真夜中のドロップアウトカウボーイズ@別館
ピンク映画は観ただけ全部感想を書く、ひたすらに虚空を撃ち続ける無為。
 



 「密室凌辱18人」(昭和60/製作:日本シネマ/配給:新東宝映画/監督:新田栄/脚本:中良江/企画:伊能竜/撮影:国立二郎/照明:ライトハウス/編集:酒井正次/助監督:岩永俊明/音楽:レインボー・サウンド/効果:中村企画/録音:銀座サウンド/現像:ハイラボセンター/スチール:津田一郎/出演:早乙女宏美・姫川京子・相原ユミ・高橋樹里・久須美欽一・山倉峻・水戸康之・岡柳太郎・滝川昌良)。

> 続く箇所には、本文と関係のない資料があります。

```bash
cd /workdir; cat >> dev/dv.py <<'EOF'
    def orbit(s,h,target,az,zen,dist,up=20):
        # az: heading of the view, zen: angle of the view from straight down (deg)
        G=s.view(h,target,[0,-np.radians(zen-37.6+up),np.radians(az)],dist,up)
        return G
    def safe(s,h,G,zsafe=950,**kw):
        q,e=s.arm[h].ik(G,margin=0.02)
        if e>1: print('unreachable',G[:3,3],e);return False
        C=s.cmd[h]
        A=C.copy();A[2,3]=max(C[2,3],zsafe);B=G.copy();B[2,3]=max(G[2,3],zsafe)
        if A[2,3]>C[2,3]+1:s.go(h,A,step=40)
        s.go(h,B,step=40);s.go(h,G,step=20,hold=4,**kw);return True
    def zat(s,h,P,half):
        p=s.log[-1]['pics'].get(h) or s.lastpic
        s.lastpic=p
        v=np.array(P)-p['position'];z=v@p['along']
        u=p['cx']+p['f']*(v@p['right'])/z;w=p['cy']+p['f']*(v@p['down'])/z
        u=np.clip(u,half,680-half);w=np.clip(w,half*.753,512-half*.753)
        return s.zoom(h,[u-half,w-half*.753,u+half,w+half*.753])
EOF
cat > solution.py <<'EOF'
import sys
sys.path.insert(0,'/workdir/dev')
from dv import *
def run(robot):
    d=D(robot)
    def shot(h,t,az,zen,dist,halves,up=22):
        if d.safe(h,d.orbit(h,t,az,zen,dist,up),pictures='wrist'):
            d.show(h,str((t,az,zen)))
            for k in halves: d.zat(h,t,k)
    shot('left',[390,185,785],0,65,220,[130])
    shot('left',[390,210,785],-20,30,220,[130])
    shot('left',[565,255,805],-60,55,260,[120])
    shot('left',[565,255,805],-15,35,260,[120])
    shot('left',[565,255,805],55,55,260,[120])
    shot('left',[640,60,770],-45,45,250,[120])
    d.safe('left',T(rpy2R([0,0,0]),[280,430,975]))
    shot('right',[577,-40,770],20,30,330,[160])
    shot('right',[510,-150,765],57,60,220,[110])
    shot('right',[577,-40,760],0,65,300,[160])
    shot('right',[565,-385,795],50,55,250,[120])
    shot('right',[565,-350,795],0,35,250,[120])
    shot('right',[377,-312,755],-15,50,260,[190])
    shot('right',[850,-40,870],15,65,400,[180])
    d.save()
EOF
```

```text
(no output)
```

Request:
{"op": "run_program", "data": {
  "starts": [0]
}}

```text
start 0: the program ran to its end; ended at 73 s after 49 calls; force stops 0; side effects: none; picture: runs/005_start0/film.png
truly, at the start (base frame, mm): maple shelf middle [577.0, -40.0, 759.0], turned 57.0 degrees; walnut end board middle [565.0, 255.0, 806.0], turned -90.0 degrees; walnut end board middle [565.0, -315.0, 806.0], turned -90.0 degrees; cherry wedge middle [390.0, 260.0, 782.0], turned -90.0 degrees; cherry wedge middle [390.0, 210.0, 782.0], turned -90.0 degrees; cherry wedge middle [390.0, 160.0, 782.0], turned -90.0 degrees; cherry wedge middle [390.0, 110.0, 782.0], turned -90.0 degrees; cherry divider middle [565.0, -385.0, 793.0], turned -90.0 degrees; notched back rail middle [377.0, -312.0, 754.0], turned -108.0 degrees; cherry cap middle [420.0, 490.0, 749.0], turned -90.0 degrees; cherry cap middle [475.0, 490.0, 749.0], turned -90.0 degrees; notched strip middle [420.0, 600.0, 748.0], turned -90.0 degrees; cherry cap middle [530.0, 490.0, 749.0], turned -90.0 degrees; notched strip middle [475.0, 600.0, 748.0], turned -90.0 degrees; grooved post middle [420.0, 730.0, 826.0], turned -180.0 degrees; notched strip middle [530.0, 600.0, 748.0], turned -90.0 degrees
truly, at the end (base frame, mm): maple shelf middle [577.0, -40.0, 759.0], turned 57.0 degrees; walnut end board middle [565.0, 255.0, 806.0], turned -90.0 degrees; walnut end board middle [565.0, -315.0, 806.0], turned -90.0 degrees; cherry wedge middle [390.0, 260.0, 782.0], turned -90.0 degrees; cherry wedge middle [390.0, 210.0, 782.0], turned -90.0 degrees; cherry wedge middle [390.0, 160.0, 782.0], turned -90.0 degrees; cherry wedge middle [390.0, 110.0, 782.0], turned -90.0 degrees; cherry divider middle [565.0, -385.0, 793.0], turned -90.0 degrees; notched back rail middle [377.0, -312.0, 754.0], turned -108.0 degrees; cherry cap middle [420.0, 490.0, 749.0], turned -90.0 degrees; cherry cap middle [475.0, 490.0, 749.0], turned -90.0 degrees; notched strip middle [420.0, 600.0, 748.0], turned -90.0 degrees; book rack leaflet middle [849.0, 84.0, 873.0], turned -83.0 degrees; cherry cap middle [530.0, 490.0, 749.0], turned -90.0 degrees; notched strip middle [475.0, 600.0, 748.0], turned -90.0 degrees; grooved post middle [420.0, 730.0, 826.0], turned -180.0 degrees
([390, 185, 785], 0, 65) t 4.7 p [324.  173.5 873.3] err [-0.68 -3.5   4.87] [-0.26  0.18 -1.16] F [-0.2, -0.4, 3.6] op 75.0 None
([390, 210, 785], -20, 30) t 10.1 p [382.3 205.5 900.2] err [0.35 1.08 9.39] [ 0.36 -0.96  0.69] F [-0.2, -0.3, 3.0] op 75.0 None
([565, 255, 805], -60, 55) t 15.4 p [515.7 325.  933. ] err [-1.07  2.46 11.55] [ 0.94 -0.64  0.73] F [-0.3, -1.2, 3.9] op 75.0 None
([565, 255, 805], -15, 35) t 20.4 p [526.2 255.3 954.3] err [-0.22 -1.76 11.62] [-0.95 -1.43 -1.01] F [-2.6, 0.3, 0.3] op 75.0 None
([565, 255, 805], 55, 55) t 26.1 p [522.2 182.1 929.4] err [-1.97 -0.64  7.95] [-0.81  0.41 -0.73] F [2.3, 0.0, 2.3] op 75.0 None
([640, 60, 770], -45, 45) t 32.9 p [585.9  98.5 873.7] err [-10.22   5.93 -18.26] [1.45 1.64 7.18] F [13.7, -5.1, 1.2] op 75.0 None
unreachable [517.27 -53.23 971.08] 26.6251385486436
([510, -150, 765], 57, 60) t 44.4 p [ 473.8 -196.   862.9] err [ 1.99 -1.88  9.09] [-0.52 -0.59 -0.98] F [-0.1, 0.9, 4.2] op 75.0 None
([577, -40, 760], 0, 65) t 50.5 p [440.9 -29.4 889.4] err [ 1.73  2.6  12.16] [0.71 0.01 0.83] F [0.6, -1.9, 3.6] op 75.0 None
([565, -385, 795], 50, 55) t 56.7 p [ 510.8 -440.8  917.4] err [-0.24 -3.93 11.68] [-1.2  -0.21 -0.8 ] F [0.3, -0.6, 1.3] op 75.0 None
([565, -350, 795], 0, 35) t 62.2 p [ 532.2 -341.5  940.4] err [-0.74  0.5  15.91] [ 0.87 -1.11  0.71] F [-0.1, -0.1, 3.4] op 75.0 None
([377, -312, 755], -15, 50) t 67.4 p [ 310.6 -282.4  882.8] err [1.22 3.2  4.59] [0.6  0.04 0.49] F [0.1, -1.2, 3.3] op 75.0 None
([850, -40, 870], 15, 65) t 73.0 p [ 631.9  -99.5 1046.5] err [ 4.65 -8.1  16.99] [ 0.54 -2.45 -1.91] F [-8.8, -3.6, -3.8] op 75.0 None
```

 懐中電灯で足元を照らしながらの、白いハイヒールの夜道。家が見え、安堵した姫川京子が灯りを落とすや、何者かの足音が。家が見えたにしては暫しの追跡劇の末、姫川京子が襲撃されたタイミングでタイトル・イン、タイトルバックは在りものの緊縛写真。姫川京子が連れ込まれたのは何処ぞの物置、新田栄の的確なカット割り込みで滝川昌良が手際よく縛り上げると、姫川京子は失禁。したといふのは、全部で十八人をレイプしたと豪語する強姦魔・清原純一(滝川)の、刑事A(久須美)に対する七人目の供述内容。パクられてんのかよといふのは、確かな手応へのズッコケ処。順々に十八人分の武勇伝を嬉々と話す清原に対し、警察が受理した被害届は二件だけ。清原が提供する、結構詳細な個人情報に基き刑事B(山倉)が接触を試みた―清原いはく犯した―女達は何れも口を噤み、お縄を頂戴したのも棚に上げ妙に得意満面な清原とは対照的に、久須りんと山倉刑事は手詰まつた捜査と、清原の相手に往生する。
 配役残り高橋樹里は、八人目の人妻・弥生、水戸康之が昼間から夫婦生活の最中の旦那。清原が忍び込んだ上薬で二人とも眠らせ凶行に及ぶ現場が、今もナベシネマを中心に御馴染の南酒々井のハウススタジオ、一体何時からある物件なんだ。結構可愛くてオッパイも大きい相原ユミは、十四人目の城南大学付属高女子高生・小倉マユコ、岡柳太郎がカーセックス中に襲はれるマユコの彼氏・シンゴ。そして早乙女宏美が、予想通りの性癖を持つ人妻・池田麻美。
 異常に詳細なウィキ―但し記述はあちこち正確とは限らない―が軽く狂気じみて映らなくもない、新田栄昭和60年第十作。「密室凌辱18人」といふのは2007年に発売されたDVD題で、元題は「緊縛 縄の陶酔」とのこと。更に今度はjmdbに行つてみると、新田栄の昭和60年が全十八作といふ闇雲さに圧倒に近い感興を覚える。量産型娯楽映画が、実際に量産された麗しき時代よとロマンを酌めば済む話でもなく、シンプルに体力的にも大概しんどかつたのではなからうか。ところで映画の中身に話を戻すと、あくまで十八といふ人数は裏が取れない以上、刑事ABも半信半疑の清原が拡げた風呂敷に過ぎず、現に野球チーム二つ分の大軍勢が投入される訳ではないのはある意味仕方もない。それにしても何でまたわざわざ今世紀に及んでDVD化されたのだか、一体新東宝が今作のリリースで何をフィーチャーしようとしたのか清々しく解せない平板な出来栄えの一作。始終は概ねも何も終始、濡れ場と取調べ室とを単調に往復。津田篤の劣化レプリカ程度の滝川昌良を逆の意味での筆頭に、俳優部もそれなりに脆弱、三十年の歳月に耐え得る強度には乏しい。初恋相手に裏切られて以来清原が拗らせた憎悪が、早乙女宏美登場の時点で見え見えのオチに呑み込まれ―かけ―る展開は一瞬物語的な深化を覗かせたものの、結局綺麗に等閑視し通り過ぎたところで万事休す。刑事ドラマ風に表面上の体裁だけあつらへた心ないラストが、隙間風のやうに吹き抜ける。